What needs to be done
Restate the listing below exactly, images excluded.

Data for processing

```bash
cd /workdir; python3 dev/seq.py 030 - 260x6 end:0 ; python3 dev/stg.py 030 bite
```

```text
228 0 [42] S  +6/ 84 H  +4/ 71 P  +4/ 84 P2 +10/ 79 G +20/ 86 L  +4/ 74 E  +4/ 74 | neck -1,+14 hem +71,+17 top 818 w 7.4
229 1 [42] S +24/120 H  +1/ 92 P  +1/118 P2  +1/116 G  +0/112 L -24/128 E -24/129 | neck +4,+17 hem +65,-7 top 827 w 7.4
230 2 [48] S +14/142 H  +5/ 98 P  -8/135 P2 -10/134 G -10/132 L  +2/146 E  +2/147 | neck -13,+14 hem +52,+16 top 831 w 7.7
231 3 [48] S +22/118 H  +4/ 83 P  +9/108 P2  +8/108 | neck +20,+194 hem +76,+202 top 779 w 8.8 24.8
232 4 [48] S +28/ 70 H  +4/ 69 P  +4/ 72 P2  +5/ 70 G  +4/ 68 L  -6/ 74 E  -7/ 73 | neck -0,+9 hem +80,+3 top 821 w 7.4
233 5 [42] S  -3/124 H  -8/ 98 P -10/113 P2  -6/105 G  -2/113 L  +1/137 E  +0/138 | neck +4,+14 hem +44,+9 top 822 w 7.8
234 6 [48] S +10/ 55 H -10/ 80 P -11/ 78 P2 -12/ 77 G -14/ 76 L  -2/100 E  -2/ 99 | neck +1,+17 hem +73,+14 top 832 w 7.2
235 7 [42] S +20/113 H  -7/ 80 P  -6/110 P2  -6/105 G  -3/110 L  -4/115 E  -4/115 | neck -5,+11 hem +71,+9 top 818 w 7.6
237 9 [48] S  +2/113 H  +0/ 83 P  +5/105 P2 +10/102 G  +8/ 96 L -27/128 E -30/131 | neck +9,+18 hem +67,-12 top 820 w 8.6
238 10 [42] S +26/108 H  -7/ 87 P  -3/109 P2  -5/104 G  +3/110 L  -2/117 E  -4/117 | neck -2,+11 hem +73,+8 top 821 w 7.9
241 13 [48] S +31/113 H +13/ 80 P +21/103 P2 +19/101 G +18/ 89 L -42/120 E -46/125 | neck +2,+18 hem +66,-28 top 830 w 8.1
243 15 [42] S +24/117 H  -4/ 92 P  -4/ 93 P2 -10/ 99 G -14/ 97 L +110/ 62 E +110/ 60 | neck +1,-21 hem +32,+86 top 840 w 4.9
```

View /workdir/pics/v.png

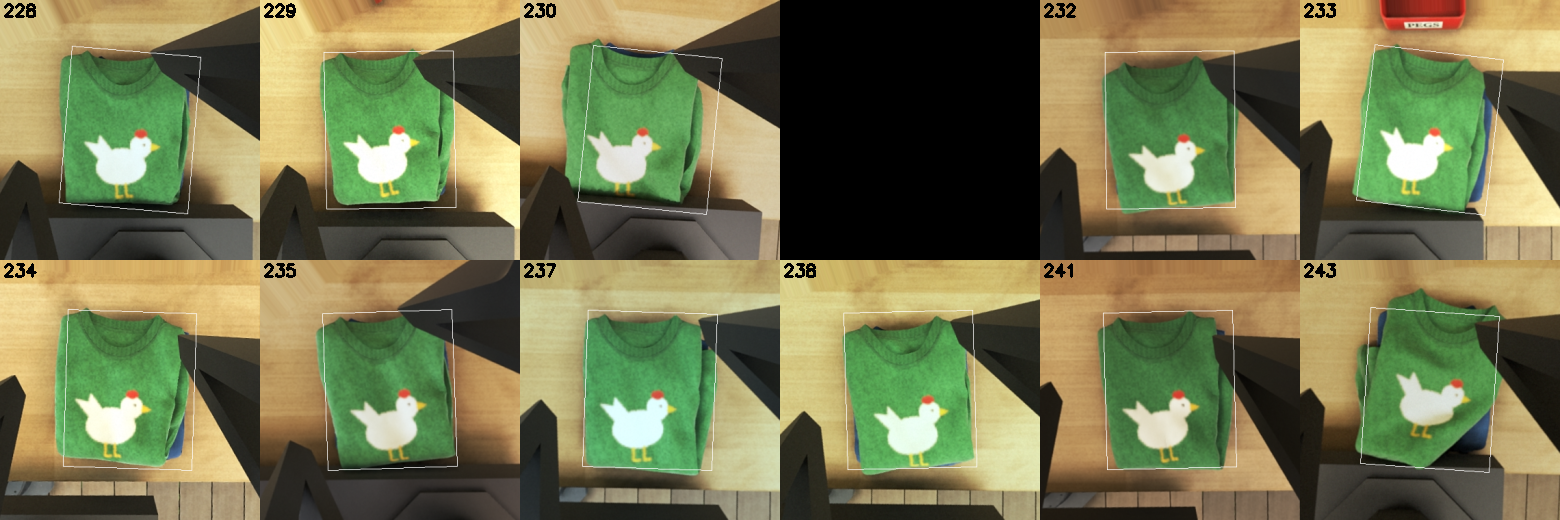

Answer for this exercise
```bash
cd /workdir; python3 dev/seq.py 030 - 260x6 end:0 ; python3 dev/stg.py 030 bite
```

```text
228 0 [42] S  +6/ 84 H  +4/ 71 P  +4/ 84 P2 +10/ 79 G +20/ 86 L  +4/ 74 E  +4/ 74 | neck -1,+14 hem +71,+17 top 818 w 7.4
229 1 [42] S +24/120 H  +1/ 92 P  +1/118 P2  +1/116 G  +0/112 L -24/128 E -24/129 | neck +4,+17 hem +65,-7 top 827 w 7.4
230 2 [48] S +14/142 H  +5/ 98 P  -8/135 P2 -10/134 G -10/132 L  +2/146 E  +2/147 | neck -13,+14 hem +52,+16 top 831 w 7.7
231 3 [48] S +22/118 H  +4/ 83 P  +9/108 P2  +8/108 | neck +20,+194 hem +76,+202 top 779 w 8.8 24.8
232 4 [48] S +28/ 70 H  +4/ 69 P  +4/ 72 P2  +5/ 70 G  +4/ 68 L  -6/ 74 E  -7/ 73 | neck -0,+9 hem +80,+3 top 821 w 7.4
233 5 [42] S  -3/124 H  -8/ 98 P -10/113 P2  -6/105 G  -2/113 L  +1/137 E  +0/138 | neck +4,+14 hem +44,+9 top 822 w 7.8
234 6 [48] S +10/ 55 H -10/ 80 P -11/ 78 P2 -12/ 77 G -14/ 76 L  -2/100 E  -2/ 99 | neck +1,+17 hem +73,+14 top 832 w 7.2
235 7 [42] S +20/113 H  -7/ 80 P  -6/110 P2  -6/105 G  -3/110 L  -4/115 E  -4/115 | neck -5,+11 hem +71,+9 top 818 w 7.6
237 9 [48] S  +2/113 H  +0/ 83 P  +5/105 P2 +10/102 G  +8/ 96 L -27/128 E -30/131 | neck +9,+18 hem +67,-12 top 820 w 8.6
238 10 [42] S +26/108 H  -7/ 87 P  -3/109 P2  -5/104 G  +3/110 L  -2/117 E  -4/117 | neck -2,+11 hem +73,+8 top 821 w 7.9
241 13 [48] S +31/113 H +13/ 80 P +21/103 P2 +19/101 G +18/ 89 L -42/120 E -46/125 | neck +2,+18 hem +66,-28 top 830 w 8.1
243 15 [42] S +24/117 H  -4/ 92 P  -4/ 93 P2 -10/ 99 G -14/ 97 L +110/ 62 E +110/ 60 | neck +1,-21 hem +32,+86 top 840 w 4.9
```

View /workdir/pics/v.png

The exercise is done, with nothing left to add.